How did the assembly line help make production faster?
The assembly line sped up the manufacturing process dramatically. It allowed factories to churn out products at a remarkable rate, and also managed to reduce labor hours necessary to complete a product—benefiting many workers who used to spend 10 to 12 hours a day in the factory trying to meet quotas.
Why was the assembly line more efficient?
Since it was a moving piece of machinery, it allowed workers to add identical parts to each new car. Each car was created exactly alike so that all parts worked for each car. This made for faster creation, faster repairs, and cheaper prices.
How did the assembly line impact the economy?
Workers then have more money to buy products, creating what economists call a virtuous cycle of growth. The assembly line also changed the way people worked and lived, accelerating the shift from rural areas to cities, and increasing the number of people doing repetitive, low-skilled jobs.

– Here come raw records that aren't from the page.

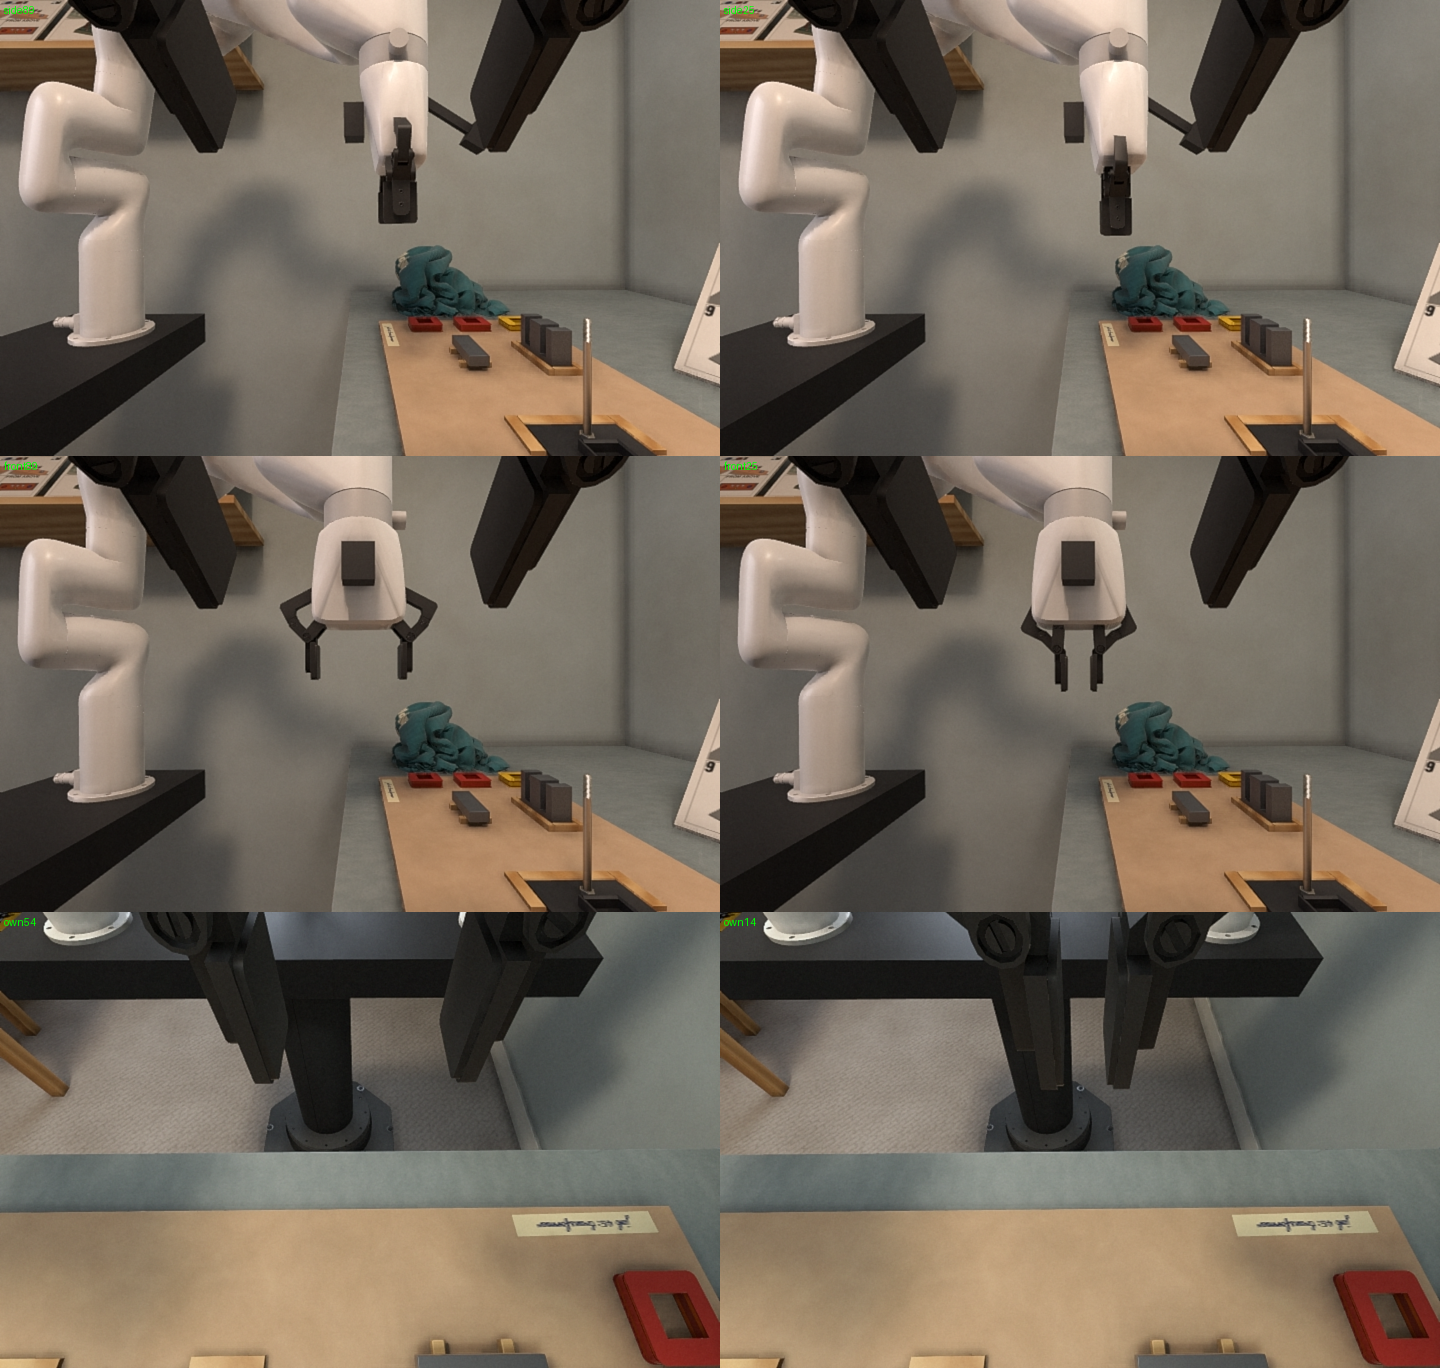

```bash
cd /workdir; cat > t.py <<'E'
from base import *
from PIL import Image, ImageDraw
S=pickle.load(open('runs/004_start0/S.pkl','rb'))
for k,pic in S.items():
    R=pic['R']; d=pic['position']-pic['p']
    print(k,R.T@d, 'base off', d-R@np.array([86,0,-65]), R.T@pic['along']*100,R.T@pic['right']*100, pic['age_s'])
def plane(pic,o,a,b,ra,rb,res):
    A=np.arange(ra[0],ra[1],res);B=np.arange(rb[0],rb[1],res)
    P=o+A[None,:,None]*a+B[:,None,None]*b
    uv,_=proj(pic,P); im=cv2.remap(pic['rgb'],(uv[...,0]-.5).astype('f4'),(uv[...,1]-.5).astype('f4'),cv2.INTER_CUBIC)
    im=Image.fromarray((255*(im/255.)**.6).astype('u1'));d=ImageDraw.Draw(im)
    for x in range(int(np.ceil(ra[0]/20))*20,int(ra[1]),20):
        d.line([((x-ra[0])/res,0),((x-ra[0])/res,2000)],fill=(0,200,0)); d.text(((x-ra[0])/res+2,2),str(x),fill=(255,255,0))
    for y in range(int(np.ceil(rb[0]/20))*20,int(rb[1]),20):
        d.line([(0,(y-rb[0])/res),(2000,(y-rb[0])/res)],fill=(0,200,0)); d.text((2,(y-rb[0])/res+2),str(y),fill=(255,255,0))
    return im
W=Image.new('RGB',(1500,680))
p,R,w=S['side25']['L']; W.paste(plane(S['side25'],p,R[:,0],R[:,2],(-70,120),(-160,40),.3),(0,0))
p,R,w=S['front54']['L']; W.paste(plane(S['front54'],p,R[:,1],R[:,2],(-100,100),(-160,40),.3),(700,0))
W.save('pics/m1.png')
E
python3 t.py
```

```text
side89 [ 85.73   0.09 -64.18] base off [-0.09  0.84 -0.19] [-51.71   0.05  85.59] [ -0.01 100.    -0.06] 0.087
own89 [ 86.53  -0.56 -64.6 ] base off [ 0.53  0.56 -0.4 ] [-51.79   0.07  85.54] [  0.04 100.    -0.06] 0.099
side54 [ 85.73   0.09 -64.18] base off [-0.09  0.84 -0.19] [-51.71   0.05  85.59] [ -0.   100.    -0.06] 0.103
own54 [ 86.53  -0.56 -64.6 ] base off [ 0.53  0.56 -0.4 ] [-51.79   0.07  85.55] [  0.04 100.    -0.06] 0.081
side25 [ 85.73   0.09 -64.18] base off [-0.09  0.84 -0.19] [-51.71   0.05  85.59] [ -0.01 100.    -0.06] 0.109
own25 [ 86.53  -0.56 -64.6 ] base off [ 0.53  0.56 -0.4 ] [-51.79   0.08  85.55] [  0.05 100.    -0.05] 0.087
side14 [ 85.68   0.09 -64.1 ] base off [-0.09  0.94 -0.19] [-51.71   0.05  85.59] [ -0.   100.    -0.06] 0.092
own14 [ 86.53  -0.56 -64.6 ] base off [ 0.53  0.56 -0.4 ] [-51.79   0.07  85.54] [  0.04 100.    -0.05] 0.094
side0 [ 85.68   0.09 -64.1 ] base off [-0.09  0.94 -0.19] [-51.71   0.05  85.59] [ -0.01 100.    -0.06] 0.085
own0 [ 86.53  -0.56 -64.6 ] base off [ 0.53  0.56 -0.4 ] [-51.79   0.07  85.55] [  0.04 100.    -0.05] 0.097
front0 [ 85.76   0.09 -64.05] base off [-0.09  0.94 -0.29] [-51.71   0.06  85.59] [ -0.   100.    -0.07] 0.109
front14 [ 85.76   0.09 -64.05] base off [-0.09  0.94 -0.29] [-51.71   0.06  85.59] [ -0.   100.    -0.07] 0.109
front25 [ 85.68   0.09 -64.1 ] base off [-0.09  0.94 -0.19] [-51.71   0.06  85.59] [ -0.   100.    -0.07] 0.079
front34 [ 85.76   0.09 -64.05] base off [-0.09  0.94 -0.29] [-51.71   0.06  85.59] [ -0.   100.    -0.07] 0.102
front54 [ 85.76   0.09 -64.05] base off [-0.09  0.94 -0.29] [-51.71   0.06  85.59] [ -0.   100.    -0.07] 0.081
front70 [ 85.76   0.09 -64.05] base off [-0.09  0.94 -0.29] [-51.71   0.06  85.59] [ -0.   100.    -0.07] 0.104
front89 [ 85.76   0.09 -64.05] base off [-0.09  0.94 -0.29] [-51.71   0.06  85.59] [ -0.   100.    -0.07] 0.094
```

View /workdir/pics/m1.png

What were the negative effects of the assembly line?
“The negative effects of the assembly line were minimal but apparent. Although the workers were paid well for their labor, they worked long days… Many factories required the workers to work for hours without stop and many tired out quickly.
How did the assembly line affect factory owners?
As the assembly line spread through American industry, it brought dramatic productivity gains but also caused skilled workers to be replaced with low-cost unskilled labour.
Why did many new products come on the market during the 1920s?
The expansion of credit in the 1920s allowed for the sale of more consumer goods and put automobiles within reach of average Americans. With so many new products and so many Americans eager to purchase them, advertising became a central institution in this new consumer economy.
Why was the 1920s economy so good?
The main reasons for America’s economic boom in the 1920s were technological progress which led to the mass production of goods, the electrification of America, new mass marketing techniques, the availability of cheap credit and increased employment which, in turn, created a huge amount of consumers.
Why did the economy crash in the 1920s?
What Caused the 1929 Stock Market Crash? Among the other causes of the stock market crash of 1929 were low wages, the proliferation of debt, a struggling agricultural sector and an excess of large bank loans that could not be liquidated.